42:52Byliśmy zadowoleni, że byliście naszymi gościem.
42:55Dziękuję.
42:59Piękny design, który masz na tej czapce.
43:04Do widzenia, przyjacielu.
43:21Masz rację, Donaldo.
43:23Zabrali gościa. Może nawet wyluzowali swoich przyjaciół.
43:26Wiesz co?
43:27Zostawili sobie piękny alibi.
43:30Nas.
43:31Nie zapomniałbym tego na całym świecie.
44:02Ojej, Chato.
44:03Hę?
44:04Chilito był trochę nieszczęśliwy, kiedy zabrałem ją do domu.
44:07Zastanawiam się, dlaczego.
44:08Dlaczego?
44:09Bo ty nie zabrali Chilito do domu.
44:12My zabraliśmy.
44:13Zróbmy pieniądze.
44:16Poczekaj sekundę, poczekaj sekundę.
44:18Zbieramy się za to.
44:20Zbieramy się z tej strony do misji.
44:21Kto się tam pierwszy spotka,
44:23spotka dwóch razy więcej.
44:27W porządku, w porządku. Powiem ci, co zrobię.
44:30Zostawię wam wszystkie początki.
44:32Hę?
44:33Aby wam pokazać, że jesteście nieprawidłowymi,
44:34zabierajcie wszystkie piłki.
44:36Zajmijcie się wszyscy.
44:59Chwila, chwila.
45:29Chwila, chwila.
46:00Nieee!
46:08Kocilio!
46:11Kocilio!
46:12Kocilio!
46:19I got Zora!
46:20I got him!
46:21I got him!
46:23Oh no, senior!
46:24Zorna to money!
46:25Kocilio!
46:30Kocilio!
46:32Kocilio!
46:34Come on!
47:00No na Zoro to kocilio!
47:01Kocilio to Zoro!
47:07Nie!
47:11I la rampia de postia!
47:12Kocilio!
47:15Hey!
47:18Kocilio!
47:20Kocilio!
47:22Kocilio!
47:24Kocilio!
47:25Kocilio!
47:26Kocilio!
47:27Kocilio!
47:29Kocilio!
47:31Kocilio!
47:43Kocilio, trzymaj się!
47:46Wszyscy przyjaciele wracają!
47:50Jesteś w Los Angeles, Kocilio.
47:53Trzymaj się.
47:54Nie, dopóki nie ucieknę od ciebie, Zoro.
47:58Trzymaj się.
48:22Co się dzieje?
48:23El Cuchillo nie strzelił człowieka w spokoju.

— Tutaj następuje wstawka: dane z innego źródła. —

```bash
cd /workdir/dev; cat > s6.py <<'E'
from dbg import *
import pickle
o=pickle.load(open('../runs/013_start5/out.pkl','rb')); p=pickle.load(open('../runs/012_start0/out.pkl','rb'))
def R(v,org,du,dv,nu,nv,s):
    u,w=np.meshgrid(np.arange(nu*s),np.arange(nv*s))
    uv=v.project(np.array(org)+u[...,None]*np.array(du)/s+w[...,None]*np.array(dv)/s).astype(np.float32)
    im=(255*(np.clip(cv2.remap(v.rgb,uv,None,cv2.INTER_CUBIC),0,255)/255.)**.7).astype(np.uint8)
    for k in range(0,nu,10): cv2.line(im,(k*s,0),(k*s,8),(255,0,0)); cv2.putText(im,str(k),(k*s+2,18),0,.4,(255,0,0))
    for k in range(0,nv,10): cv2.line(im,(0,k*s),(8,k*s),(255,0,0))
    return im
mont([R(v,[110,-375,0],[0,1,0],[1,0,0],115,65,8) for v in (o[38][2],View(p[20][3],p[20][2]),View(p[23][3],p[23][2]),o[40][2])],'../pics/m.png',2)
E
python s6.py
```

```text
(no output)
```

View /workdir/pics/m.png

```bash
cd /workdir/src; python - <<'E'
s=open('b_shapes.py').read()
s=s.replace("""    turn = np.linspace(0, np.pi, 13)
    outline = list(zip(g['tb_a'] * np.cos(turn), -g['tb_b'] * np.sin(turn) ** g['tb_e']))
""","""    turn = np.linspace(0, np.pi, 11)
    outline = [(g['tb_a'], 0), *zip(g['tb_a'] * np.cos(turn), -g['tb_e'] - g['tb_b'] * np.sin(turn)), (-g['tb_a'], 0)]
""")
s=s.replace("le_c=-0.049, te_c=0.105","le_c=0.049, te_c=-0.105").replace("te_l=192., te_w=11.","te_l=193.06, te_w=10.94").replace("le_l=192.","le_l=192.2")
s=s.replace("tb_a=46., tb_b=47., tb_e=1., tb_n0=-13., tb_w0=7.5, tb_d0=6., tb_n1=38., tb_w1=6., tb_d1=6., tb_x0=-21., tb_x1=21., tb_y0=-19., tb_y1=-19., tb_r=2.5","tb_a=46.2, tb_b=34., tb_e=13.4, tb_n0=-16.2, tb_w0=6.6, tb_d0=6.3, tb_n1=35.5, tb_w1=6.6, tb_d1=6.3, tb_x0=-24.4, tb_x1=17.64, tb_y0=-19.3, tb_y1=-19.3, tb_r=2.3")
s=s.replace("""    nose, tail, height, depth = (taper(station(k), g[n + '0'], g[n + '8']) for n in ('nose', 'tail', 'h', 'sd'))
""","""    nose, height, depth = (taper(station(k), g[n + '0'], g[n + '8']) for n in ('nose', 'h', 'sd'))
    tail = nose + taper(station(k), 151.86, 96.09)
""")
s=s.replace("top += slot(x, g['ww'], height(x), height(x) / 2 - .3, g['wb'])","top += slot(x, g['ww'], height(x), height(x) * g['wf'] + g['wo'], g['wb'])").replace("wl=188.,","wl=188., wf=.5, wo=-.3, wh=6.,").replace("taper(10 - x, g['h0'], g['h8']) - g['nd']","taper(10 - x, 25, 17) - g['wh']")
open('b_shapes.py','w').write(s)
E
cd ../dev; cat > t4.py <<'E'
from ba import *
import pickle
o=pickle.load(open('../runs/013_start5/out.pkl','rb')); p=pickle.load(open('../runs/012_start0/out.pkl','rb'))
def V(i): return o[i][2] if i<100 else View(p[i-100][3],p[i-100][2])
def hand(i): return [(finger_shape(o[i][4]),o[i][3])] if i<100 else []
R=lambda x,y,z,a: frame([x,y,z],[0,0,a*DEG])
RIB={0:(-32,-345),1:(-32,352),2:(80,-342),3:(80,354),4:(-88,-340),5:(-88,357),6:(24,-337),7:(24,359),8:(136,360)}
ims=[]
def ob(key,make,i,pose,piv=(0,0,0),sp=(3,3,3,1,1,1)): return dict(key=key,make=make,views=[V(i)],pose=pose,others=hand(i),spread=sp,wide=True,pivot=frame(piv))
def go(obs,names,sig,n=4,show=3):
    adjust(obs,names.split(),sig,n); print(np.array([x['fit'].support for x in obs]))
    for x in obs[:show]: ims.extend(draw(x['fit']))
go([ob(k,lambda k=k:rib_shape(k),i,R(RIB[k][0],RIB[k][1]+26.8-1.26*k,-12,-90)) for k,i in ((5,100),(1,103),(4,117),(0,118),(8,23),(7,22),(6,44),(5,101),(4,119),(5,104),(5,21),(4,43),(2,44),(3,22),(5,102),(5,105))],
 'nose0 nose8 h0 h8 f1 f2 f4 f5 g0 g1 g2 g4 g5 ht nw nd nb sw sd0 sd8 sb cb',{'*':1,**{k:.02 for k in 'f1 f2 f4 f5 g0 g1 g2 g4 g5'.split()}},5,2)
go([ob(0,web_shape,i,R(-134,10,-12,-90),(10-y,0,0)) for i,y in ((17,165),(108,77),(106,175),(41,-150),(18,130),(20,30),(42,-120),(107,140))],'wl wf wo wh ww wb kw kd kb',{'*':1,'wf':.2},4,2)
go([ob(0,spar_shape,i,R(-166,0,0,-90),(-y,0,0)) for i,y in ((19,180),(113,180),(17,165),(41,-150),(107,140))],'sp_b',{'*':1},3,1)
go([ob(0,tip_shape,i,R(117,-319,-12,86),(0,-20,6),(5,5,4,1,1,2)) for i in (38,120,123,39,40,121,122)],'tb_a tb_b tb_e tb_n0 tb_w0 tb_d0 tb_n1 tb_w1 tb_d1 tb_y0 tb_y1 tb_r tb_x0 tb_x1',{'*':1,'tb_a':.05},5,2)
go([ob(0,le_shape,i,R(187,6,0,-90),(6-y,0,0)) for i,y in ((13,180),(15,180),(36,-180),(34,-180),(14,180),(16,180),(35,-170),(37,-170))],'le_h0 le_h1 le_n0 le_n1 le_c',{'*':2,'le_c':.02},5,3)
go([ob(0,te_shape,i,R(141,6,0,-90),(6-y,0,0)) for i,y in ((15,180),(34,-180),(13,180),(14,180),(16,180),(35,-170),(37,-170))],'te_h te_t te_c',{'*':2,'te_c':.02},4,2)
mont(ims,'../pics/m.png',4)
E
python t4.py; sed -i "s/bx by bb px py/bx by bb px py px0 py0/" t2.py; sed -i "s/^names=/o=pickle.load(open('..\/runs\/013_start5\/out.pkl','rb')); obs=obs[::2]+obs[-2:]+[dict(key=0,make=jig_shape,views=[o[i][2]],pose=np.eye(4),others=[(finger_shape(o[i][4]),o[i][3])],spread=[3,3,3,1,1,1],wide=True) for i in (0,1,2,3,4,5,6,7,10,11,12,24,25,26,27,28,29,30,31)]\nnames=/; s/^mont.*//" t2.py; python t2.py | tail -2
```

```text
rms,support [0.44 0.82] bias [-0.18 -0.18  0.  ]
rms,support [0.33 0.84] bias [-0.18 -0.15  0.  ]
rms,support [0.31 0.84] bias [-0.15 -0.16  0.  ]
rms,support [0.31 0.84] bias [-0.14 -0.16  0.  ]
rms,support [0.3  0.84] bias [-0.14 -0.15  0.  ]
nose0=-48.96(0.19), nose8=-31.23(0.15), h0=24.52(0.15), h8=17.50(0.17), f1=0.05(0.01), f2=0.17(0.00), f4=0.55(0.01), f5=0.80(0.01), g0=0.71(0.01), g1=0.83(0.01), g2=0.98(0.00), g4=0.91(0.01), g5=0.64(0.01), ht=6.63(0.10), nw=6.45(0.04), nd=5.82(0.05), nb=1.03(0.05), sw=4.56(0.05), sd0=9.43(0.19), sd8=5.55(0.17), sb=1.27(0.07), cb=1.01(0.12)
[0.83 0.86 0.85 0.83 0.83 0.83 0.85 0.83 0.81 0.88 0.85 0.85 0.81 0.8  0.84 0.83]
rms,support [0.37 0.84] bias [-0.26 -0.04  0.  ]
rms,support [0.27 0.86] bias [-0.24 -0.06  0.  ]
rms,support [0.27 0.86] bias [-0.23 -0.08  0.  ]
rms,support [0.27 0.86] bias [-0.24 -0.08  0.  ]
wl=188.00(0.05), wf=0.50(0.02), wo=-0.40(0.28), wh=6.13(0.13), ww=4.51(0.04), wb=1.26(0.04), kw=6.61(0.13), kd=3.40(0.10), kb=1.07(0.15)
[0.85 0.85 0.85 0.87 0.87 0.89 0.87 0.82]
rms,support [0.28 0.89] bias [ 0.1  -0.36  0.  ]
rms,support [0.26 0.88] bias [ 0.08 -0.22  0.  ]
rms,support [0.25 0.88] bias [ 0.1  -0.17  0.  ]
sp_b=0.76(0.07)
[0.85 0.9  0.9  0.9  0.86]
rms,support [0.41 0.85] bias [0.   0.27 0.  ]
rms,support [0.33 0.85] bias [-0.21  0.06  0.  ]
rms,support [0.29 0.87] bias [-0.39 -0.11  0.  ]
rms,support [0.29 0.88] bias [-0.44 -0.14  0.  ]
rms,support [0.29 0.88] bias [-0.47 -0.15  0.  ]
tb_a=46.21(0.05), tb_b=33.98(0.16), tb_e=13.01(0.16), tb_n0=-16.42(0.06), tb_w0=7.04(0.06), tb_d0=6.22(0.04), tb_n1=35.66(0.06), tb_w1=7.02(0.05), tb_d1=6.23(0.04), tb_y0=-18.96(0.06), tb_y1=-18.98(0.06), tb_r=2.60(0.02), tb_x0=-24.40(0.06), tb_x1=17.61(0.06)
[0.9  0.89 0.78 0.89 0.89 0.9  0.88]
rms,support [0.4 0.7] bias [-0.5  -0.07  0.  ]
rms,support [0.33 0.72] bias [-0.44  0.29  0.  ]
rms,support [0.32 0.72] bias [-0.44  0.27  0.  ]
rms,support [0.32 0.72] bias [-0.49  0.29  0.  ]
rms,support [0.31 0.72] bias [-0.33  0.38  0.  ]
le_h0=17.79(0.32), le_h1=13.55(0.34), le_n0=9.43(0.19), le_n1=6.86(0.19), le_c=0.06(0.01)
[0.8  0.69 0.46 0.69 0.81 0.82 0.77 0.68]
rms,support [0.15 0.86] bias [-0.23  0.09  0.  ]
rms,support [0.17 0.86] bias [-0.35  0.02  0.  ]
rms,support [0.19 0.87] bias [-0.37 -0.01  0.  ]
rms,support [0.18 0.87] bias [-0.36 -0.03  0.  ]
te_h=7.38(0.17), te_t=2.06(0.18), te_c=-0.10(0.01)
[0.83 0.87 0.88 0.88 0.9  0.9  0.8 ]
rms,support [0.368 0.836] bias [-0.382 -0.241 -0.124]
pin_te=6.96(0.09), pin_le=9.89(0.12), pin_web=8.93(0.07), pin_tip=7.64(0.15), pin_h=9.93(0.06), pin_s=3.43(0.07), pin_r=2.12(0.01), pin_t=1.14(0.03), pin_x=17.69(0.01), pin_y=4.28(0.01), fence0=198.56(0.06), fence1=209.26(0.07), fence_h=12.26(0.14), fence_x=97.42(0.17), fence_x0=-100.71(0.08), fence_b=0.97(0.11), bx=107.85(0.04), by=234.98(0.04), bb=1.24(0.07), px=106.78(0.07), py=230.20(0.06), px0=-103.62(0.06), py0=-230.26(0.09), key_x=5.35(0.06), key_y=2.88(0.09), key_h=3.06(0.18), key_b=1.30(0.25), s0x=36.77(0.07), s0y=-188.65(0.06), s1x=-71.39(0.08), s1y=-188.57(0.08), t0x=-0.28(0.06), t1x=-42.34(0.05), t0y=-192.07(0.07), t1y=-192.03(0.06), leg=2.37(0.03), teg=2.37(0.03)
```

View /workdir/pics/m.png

48:54Chodź z nami w zaskoczeniu nowej przygody w życiu Zorro Foxa,
48:59gdy gra na jedną rękę przeciwko nienawidzkim planom giej-bandytów.
49:04El Cuchillo i jego nienawidzkim Desperados, które rzucą ziemię.
49:10Jestem zainteresowany tym jednym człowiekiem.
49:13Zorro.
49:16Wyglądasz bardzo zaskoczony.
49:18Mogę zapytać, dlaczego?
49:21Nie sądzę, że Los Angeles jest wystarczająco duże dla Zorro i El Cuchillo.
49:25On poszedł w tę stronę!
49:27Grazie!
49:41Adios, chaparrita bonita!
49:43Adiosito!
49:46Otwórz drzwi.
49:47No, otwórz!
49:51Zdjęcia i montaż
50:02Podzielcie każdą niebezpieczną sytuacją.
50:04Każdą niebezpieczną escapadę.
50:06Starring Guy Williams jako nienawidzkim Zorro,
50:10krzyczącym bramami i porównującym się z gościem Gilbert Rowlandem jako giej-bandyt.
50:16W następnym tygodniu, gdy Walt Disney zaprezentuje...
50:19Adios El Cuchillo!
50:22Senorze, zostaniemy waszym gościem na około tygodniu,
50:26dopóki samolot z Bostonu nie przyjeżdża do San Pedro.
50:29A pan i Diego są wolni przyjeżdżać i iść, jak sobie przydają.
50:34Jedno na raz.
50:36Tak długo, jak jeden z was zostanie usiadł w tym siedzibie.
50:41Powinienem zapowiedzieć panu,
50:43że jeśli znajdzie się tu jakiś problem,
50:45ktoś zostanie usiadł w siedzibie.